In the FBI's effort to explore and investigate everything about the Arizona shooter and would-be assassin, they have turned their efforts to his computer gaming habits.
The Wall Street Journal reports the following which could be seen as troubling to those who are active online gamers.
"In an interview, David McVittie, the administrator of the Web game Earth Empires, said he was contacted by the FBI, which requested the files, including 131 messages that Mr. Loughner wrote. Mr. Loughner is accused of the Jan. 8 shooting in Tucson, Ariz., that left six dead and 14 wounded, including Democratic Rep. Gabrielle Giffords."

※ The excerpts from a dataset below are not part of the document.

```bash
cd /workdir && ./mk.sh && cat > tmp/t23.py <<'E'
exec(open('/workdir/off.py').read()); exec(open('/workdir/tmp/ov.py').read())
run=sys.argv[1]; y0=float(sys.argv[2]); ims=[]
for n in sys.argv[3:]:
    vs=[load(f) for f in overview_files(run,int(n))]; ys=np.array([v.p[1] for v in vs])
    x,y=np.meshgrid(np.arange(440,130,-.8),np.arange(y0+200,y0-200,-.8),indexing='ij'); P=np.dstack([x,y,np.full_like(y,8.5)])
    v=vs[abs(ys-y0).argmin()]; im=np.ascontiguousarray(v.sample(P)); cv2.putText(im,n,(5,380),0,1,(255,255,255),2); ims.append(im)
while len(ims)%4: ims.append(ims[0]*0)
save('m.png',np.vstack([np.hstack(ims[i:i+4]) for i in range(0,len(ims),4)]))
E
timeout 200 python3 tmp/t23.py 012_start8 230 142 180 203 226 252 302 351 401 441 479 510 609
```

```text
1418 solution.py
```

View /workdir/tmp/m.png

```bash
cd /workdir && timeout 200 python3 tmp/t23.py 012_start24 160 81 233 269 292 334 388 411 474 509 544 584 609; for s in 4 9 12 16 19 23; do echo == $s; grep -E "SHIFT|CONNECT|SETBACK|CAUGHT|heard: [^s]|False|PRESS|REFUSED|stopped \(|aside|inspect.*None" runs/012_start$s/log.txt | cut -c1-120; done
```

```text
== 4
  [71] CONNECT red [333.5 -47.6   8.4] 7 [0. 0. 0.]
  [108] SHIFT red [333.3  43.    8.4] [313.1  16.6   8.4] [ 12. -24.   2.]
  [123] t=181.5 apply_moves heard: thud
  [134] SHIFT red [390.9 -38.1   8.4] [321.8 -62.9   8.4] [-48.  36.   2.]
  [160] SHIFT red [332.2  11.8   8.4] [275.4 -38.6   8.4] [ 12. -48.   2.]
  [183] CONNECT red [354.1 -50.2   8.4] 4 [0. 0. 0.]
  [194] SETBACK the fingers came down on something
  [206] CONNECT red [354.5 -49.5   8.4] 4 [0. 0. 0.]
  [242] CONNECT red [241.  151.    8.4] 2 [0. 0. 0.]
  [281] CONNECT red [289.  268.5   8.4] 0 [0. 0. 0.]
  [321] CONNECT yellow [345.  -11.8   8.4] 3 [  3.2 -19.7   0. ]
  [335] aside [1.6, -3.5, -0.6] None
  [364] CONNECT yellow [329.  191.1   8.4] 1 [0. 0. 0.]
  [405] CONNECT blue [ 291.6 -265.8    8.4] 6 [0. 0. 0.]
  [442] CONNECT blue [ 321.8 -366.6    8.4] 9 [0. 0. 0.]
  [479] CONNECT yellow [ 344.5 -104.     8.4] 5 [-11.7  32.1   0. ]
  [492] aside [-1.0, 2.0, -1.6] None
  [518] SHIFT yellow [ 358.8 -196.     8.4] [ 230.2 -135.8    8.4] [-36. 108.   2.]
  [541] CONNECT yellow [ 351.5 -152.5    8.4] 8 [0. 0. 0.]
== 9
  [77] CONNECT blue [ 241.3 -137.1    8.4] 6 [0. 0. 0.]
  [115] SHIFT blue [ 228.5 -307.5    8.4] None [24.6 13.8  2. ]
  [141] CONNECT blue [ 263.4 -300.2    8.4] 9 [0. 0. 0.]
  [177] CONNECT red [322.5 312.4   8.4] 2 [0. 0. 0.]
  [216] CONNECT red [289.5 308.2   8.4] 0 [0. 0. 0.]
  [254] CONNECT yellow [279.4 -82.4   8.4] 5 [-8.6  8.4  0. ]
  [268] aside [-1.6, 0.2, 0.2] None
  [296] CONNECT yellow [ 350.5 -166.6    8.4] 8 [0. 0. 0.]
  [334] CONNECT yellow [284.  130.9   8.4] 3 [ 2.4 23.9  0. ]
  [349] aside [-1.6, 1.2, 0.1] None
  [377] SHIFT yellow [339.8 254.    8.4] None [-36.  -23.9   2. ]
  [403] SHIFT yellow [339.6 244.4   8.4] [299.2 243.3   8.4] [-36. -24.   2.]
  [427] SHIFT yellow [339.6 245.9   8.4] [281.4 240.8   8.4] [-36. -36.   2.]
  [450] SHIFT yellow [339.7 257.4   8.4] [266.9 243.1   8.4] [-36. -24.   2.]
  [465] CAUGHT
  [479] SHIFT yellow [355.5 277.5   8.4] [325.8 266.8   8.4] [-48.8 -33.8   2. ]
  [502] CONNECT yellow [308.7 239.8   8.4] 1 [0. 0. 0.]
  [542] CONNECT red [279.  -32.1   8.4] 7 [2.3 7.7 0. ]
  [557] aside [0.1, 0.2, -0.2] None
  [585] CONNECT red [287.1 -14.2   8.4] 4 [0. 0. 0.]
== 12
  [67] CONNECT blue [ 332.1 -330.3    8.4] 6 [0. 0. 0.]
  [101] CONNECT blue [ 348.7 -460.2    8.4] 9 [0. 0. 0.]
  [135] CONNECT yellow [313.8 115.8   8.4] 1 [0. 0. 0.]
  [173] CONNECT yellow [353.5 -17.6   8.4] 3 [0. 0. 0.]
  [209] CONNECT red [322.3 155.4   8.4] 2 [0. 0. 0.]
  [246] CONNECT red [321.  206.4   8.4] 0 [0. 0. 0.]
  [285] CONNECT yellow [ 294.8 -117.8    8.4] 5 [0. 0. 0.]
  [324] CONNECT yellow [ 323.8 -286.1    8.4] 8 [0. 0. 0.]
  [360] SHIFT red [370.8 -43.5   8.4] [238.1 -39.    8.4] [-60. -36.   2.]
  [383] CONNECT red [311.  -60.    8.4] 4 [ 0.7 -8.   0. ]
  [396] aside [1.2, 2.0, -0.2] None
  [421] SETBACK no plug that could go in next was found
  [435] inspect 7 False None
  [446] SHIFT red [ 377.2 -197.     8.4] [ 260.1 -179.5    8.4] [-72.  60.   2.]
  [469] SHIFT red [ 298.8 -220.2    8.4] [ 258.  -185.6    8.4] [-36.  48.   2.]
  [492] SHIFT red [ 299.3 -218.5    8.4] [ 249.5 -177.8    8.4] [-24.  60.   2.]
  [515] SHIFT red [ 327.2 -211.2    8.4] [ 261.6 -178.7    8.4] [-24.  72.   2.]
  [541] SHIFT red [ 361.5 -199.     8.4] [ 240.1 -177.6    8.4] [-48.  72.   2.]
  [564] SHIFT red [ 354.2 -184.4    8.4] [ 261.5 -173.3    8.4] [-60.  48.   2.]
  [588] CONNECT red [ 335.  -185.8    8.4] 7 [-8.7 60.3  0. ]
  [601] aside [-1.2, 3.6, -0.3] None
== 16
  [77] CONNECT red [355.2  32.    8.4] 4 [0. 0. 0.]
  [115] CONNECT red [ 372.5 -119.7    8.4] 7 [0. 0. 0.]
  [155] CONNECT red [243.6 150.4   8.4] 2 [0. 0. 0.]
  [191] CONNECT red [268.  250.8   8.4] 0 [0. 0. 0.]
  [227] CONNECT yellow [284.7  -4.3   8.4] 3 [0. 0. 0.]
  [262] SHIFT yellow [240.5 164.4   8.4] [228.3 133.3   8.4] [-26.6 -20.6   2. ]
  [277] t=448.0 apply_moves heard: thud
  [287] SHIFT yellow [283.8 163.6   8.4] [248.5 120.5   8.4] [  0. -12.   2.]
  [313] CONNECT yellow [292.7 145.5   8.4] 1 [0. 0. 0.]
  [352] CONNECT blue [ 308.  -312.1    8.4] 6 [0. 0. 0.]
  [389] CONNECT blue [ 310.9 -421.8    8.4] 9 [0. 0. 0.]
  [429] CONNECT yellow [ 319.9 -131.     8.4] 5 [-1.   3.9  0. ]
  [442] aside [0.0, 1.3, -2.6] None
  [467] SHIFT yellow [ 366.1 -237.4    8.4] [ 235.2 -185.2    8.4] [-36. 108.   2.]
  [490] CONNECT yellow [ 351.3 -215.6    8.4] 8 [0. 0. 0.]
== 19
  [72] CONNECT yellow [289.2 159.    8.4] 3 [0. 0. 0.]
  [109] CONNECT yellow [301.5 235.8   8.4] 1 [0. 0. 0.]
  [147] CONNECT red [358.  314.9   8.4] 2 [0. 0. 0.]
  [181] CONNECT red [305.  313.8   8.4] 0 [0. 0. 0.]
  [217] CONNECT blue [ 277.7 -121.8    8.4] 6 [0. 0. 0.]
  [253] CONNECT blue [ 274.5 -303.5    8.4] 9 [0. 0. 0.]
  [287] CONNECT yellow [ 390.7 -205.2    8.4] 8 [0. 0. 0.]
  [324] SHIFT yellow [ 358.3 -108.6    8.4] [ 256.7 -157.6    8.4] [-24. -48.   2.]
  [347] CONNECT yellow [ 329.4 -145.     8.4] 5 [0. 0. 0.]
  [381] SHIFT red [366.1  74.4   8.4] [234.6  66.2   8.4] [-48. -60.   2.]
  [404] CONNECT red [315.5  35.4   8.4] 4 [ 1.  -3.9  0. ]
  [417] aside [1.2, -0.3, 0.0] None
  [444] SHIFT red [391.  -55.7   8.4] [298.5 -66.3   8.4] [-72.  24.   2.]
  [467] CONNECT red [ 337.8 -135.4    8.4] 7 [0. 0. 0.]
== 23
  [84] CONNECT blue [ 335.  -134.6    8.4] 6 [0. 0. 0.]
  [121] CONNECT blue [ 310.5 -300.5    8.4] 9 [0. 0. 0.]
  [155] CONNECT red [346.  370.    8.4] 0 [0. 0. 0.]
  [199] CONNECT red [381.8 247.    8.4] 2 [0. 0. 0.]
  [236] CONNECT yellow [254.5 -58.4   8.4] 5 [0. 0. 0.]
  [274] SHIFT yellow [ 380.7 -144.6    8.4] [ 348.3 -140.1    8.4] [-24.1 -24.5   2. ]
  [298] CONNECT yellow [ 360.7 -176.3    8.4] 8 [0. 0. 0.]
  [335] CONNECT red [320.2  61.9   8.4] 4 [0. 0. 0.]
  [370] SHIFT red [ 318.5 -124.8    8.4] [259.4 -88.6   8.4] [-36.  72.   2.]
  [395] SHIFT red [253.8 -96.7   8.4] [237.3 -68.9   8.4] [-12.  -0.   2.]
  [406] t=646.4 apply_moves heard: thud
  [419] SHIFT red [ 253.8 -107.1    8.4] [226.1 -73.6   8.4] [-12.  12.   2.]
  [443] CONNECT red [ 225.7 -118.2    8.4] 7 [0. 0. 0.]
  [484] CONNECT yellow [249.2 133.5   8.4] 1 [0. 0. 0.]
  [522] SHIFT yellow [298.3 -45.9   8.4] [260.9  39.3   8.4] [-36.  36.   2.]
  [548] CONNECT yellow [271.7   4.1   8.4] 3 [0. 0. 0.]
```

The article makes it clear that FBI were more interested in Loughner's non-game based posting in the forums for the game. It does not explain if the administrator for the site showed any resistance to this sort of intrusion. The postings showed exactly what his other internet activity showed to anyone bothering to look, that he was a severely disturbed person.
The administrator is considering releasing the postings publically after the investigation is over.
The game, Earth Empires itself is a turn-based "god-game," a slightly more complicated Risk or Diplomacy. The game is browser based and is free to play. The game is stripped down and there are no visuals besides statistics based on the various actions by the player. For most modern gamers it would seem slow and rather boring in pace, its far more strategic than action oriented. There are no fancy graphics featuring explosions or cut scenes that feature cartoon violence.
Those wishing to find an excuse to rehash the disproven "link" between violence and video games will have little from this case to find comfort in.
This does raise privacy concerns for online gamers and access to their postings in forums on game web-sites. Gamers and developers will be watching developments closely.